Regulators are cracking down on greenwashing in ESG funds: pretending you are an ESG  fund that wants to save the planet without actually investing in green stocks. The European Union has recently adopted a corporate sustainability reporting directive that specifies guidelines to be followed if you market yourself as an ESG fund.  The SEC is proposing similar rules to require ESG funds to disclose information about their strategies. However, even without greenwashing, investors are misled by ESG fund promoters. A typical advertisement for ESG funds will read like this:

“Investors in the fund will (1) reduce global warming and (2) do this without giving up returns”. 


even without greenwashing, investors are misled by ESG fund promoters

The first part of this statement is almost sure a lie. The typical ESG fund gives no money to the companies in their portfolio. The funds exploit the apparent ignorance of many investors who confuse financial investment in stocks with capital expenditures. Many believe that if they invest in e.g. the Wind Energy Fund they actually give money to the firms in the fund to produce wind energy.  Nothing is further from the truth : the money invested in the fund is used to buy shares from other investors who sell their wind energy shares and, who knows, buy a gasoline powered SUV with the proceeds.  The underlying companies are not affected. Some funds try to counter this by saying they “engage” with the company and send emails to the CEO. But what’s the point of engaging if the company is already a high ESG rated firm ?  Engagement would make sense if the fund would buy low ESG rated stocks such as oil and gas companies and convince them to convert to the ESG doctrine. Recent research on voting behavior of socially responsible mutual funds concludes that  “funds support ES proposals that are far from the majority threshold, while opposing them when their vote is more likely to be pivotal, consistent with greenwashing”.  The worst offenders are funds that exclude politically incorrect stocks and claim to make the world a better place.  If you eliminate an oil and gas company from your portfolio someone else who oes not care about the planet will buy it, so the world’s carbon footprint is not affected.

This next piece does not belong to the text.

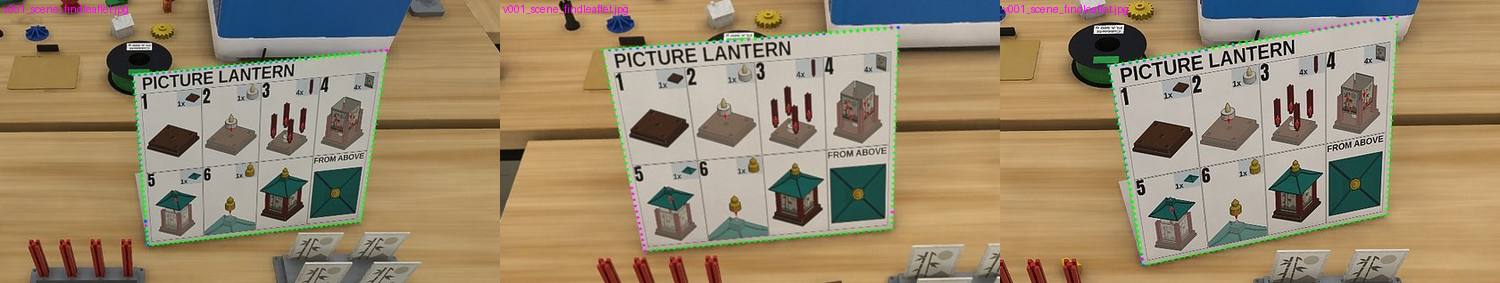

in the long run one would expect ESG funds to underperform, for the same reason that “sin stocks” are expected to outperform

Some would argue that there could be a beneficial effect via the cost of capital: if ESG funds become the dominant investors in green stocks the cost of capital of green companies will fall which will lead to more investment. The opposite will happen in the brown firms.  But as a lower cost of capital translates into a lower expected return on equity it means the claim that investors in ESG funds won’t give up returns is false as well. So, in equilibrium sin (brown) stocks will earn higher expected returns than green stocks.  The most recent empirical research shows that ESG funds may benefitted from “unexpected” positive returns as a result of ESG hype and inflows during the last 10 years, but in the long run one would expect ESG funds to underperform, for the same reason that “sin stocks” are expected to outperform. Moreover, ESG ratings have a huge industry bias: big tech companies get typically high ESG ratings and fossil fuel companies get low ESG ratings. When the first group underperforms and the second group ( consisting of coal stocks and oil and gas companies) outperforms as happened in 2022 investors in ESG funds will give up returns for a non-existing benefit (saving the planet).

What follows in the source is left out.